I don't have a problem reviving old threads, or updating them with knowledge gained since they were last written.
These old receivers have their own risks. Let me attempt to categorize some of the known issues.
It must be understood that between the wars, Government Arsenals were just as underfunded as the rest of the military. The parsimony of Congress, combined with a “kick the can down the road” attitude of military leadership meant that the Arsenals went through boom and bust cycles, with the bust cycles lasting decades. During the lean years, equipment became outdated, Arsenals would always be behind technological advancements. This is due to decisions made by Army leadership, no one else. However, Hatcher misdirects the blame on to the forge shop workers. This is from Hatcher’s Notebook.
The men though that they could tell when a piece had the right heat by looking into the furnace. They were proud of their experience, skill, and ability, and believed that it took years of practice to become expert in judging the forging temperature. They were highly paid craftsmen, who were jealous of their exclusive skill, and who both hated and feared these new fangled pyrometers which threatened to make useless their special knowledge
Let me throw out a couple of questions: Who was running this factory? Were the forge shop workers in charge of Springfield Armory? Did they decide the budget allocations? Did they have the budget authority to buy capital production equipment? Did they decide the production flow and processes? Just who was in charge of Springfield Armory?
Well it turns out, it was the Army who was in charge of Springfield Armory. If the workers had outdated production equipment, if the Arsenal had an out of control production flow, if the factory was shipping defective material, this is not the fault of the Forge Shop workers, it is due to the lack of management oversight and production insight by the appointed Army Army representatives who were in charge of Springfield Armory.
Hatcher uses a class envy stereotype to prejudice the reader against the forge shop workers. In this era of endless prosperity it is hard to understand the job insecurity created by technological advancements. (Sarcasm intended) However job obsolescence through technological advancements has always been an issue to workers ever since the beginning of the industrial revolution. It is not an issue to management as their costs go down when they reduce the number of people it takes to produce a product. However, back then, just as today, workers were being laid off because some machine did their job better and at less cost. Workers were not being asked their opinion in the matter, in fact workers have never been asked their opinion in this matter, management just goes down the path which brings the lowest cost.
Therefore the fears, opinions, attitudes of the forge shop workers are irrelevant and intentionally misleading. If Springfield Armory was producing defective product, it was the responsibility of Army Officers to provide the leadership to surface problems and fix them.

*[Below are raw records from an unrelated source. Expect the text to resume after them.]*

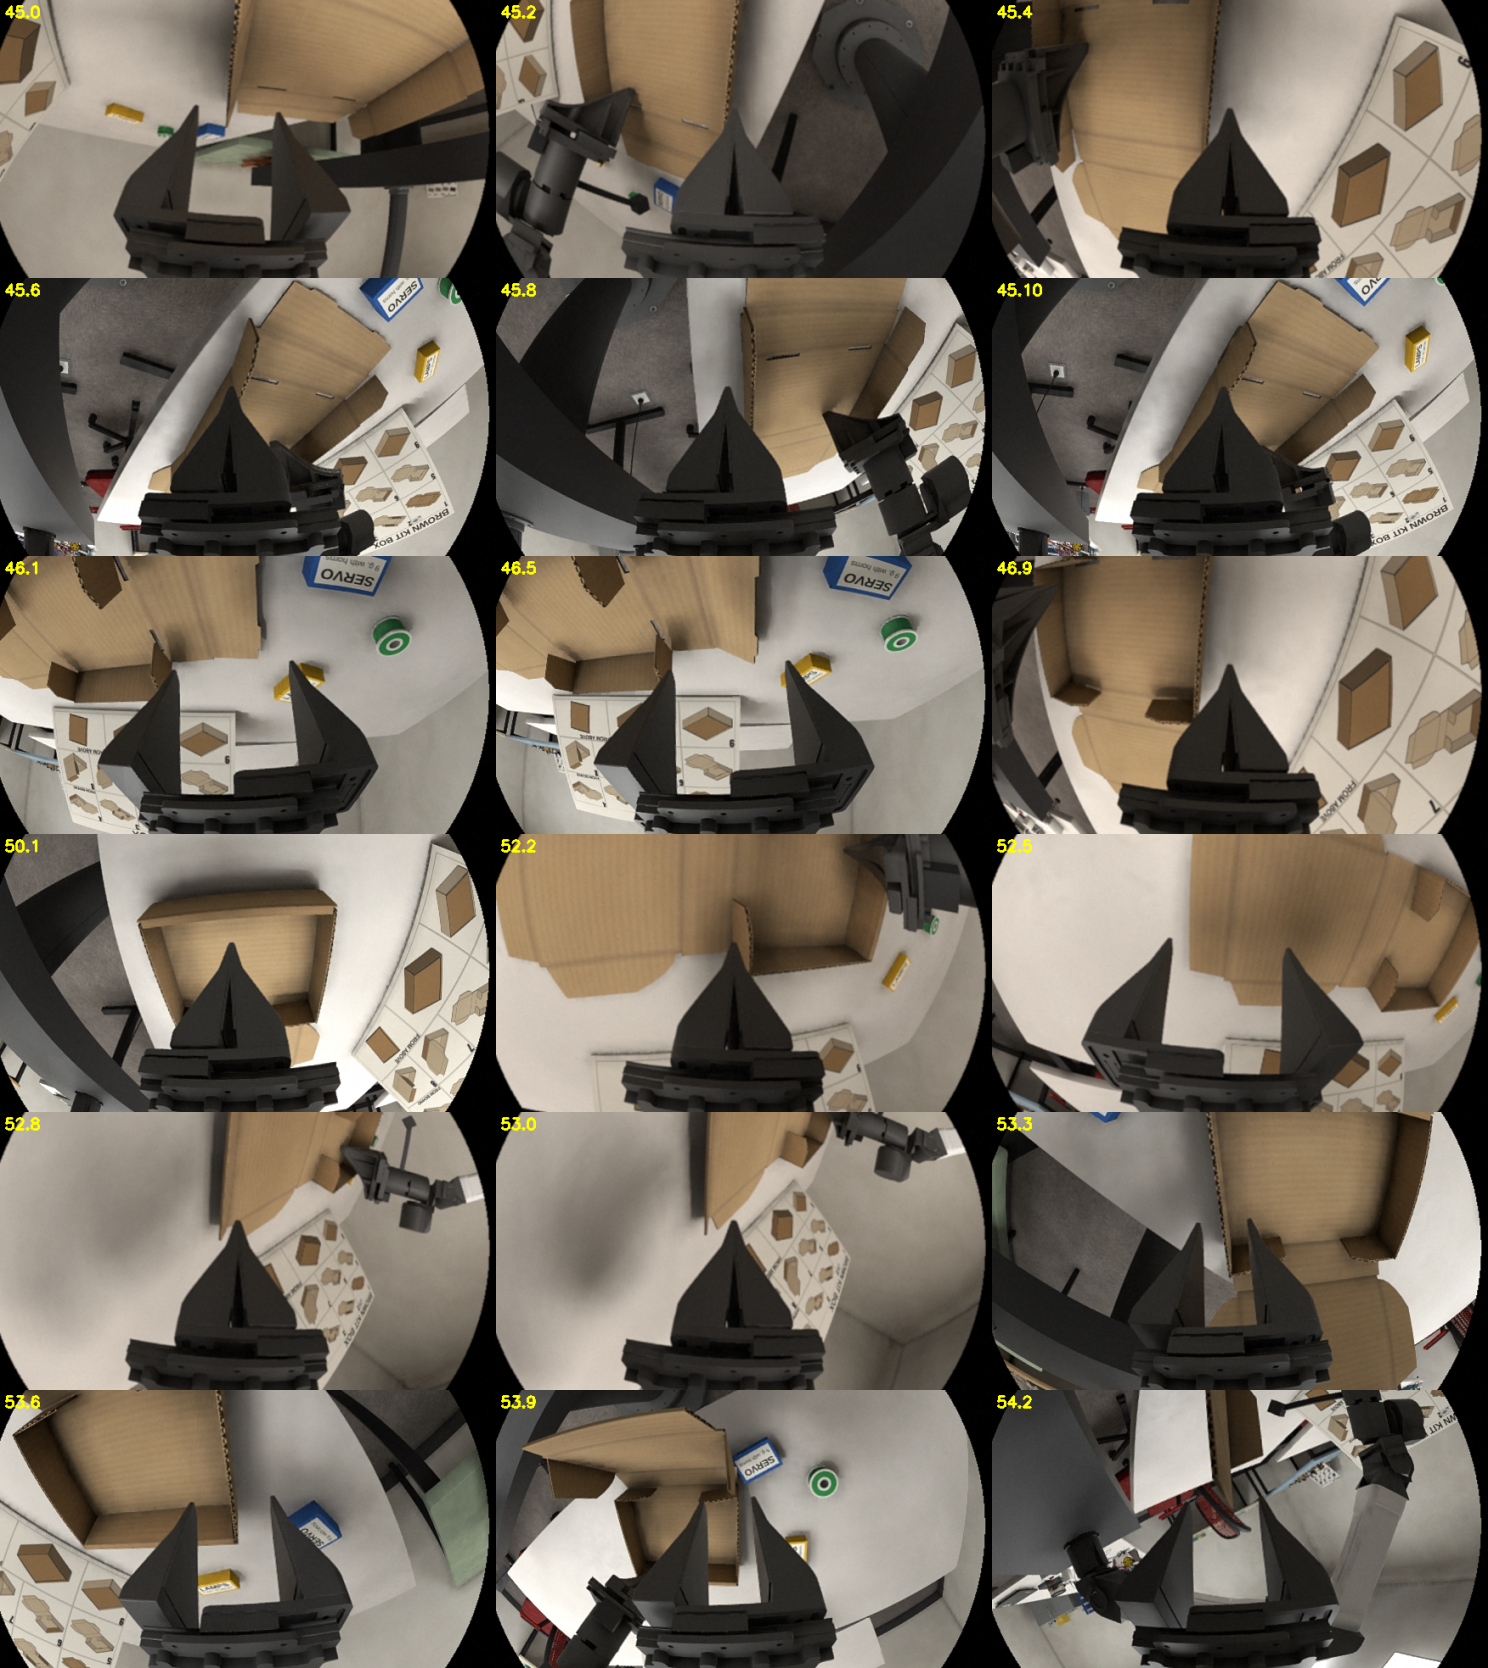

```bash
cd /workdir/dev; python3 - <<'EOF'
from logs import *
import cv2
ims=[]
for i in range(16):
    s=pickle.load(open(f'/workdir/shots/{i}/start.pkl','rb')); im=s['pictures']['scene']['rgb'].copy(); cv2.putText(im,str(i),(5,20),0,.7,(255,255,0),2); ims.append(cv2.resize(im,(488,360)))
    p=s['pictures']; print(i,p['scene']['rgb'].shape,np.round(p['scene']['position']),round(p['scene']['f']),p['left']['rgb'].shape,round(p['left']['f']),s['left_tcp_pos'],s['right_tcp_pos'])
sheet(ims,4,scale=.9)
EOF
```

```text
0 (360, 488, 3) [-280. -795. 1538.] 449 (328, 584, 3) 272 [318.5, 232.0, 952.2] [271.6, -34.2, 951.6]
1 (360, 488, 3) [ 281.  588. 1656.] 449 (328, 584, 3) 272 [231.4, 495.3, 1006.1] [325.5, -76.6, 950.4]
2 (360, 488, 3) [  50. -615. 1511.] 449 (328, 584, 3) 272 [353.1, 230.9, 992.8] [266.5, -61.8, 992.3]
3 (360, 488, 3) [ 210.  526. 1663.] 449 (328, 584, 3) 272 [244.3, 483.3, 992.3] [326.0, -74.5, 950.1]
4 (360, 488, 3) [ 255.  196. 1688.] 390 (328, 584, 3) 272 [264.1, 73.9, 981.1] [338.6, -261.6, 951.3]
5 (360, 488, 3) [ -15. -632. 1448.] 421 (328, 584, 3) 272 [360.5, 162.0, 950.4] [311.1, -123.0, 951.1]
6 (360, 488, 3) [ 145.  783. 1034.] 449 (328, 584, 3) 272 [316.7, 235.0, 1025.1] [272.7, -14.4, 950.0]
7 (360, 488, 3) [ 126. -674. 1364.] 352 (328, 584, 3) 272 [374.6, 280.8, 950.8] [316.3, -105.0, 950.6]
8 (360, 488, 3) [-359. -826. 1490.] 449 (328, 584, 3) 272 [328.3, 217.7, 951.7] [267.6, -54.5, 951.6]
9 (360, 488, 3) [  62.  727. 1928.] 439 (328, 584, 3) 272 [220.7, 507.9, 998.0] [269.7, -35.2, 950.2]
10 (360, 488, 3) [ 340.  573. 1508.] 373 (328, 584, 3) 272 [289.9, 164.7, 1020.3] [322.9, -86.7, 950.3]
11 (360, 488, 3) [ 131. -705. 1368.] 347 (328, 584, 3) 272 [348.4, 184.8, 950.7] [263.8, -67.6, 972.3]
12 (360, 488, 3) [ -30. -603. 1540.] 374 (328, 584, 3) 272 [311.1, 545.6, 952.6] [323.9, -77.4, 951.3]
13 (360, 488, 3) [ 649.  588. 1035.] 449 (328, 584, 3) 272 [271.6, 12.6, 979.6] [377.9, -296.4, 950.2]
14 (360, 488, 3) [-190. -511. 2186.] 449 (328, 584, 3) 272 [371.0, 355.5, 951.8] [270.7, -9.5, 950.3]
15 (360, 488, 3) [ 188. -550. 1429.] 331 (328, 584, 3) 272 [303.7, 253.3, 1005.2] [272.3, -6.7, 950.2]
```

I am of the opinion that what Army leadership was actually doing was playing Polo on the parade ground and between chukkers, drinking mint julips handed to them by their toadies and sycophants.
As for heat treatment, I have read Crossman, Sharpe, and others, and it is clear to me, all they know is heat treatment. They carp about heat treatment this and heat treatment that, but they are totally clueless as to the real problem in the Arsenals: lack of temperature instrumentation. Every time a metal part was exposed to heat there was no temperature gage to determine the temperature. Pyrometic cones go back to the 1780's, but there is no evidence that Springfield Armory was even using that simple temperature technology.
https://en.wikipedia.org/wiki/Pyrometric_cone Instead, Springfield Armory was using medieval process controls: human eyeballs. There is a short article in my 1914 Machinery Handbook about the unreliability of human eyes in determining steel temperatures, but I guess no one within the Ordnance Department paid any attention to that issue. It was inevitable that steel parts were being made brittle because humans can't accurately judge steel temperatures with their eyeballs. At least not within the forging temperature limits of the steels they used.
Currently there is an interesting program on the history channel:
Forged in Fire. Four knife/sword makers are given three hours to forge a knife blade from some blob of steel. It is worth watching this part, as even though the contestants are highly skilled, they forge by eyeball and there are a surprising number of burnt knife blanks created in the rush. The steel gets a little too hot, and the blade either breaks on the anvil, or there are visible cracks in the blade. I saw one episode where the tester refused to test one blade with multiple cracks as it was highly likely the blade would fail and the tester would be injured in the test. I have seen a number of episodes where knives that looked OK proved to be too brittle by losing big half moon chunks out of the edge during a chopping test, or the blade simply breaks. Of course the tape is moved in slow motion when a blade breaks and there is the sound effect of a something heavy falling. Quite entertaining, and instructive as it turns out, to this debate.
Production technology was moving so fast, that this Jan 1926 book review, from the
Transactions of the American Society for Steel Treating, is germane to the issue of forging, and the process controls for forge temperatures.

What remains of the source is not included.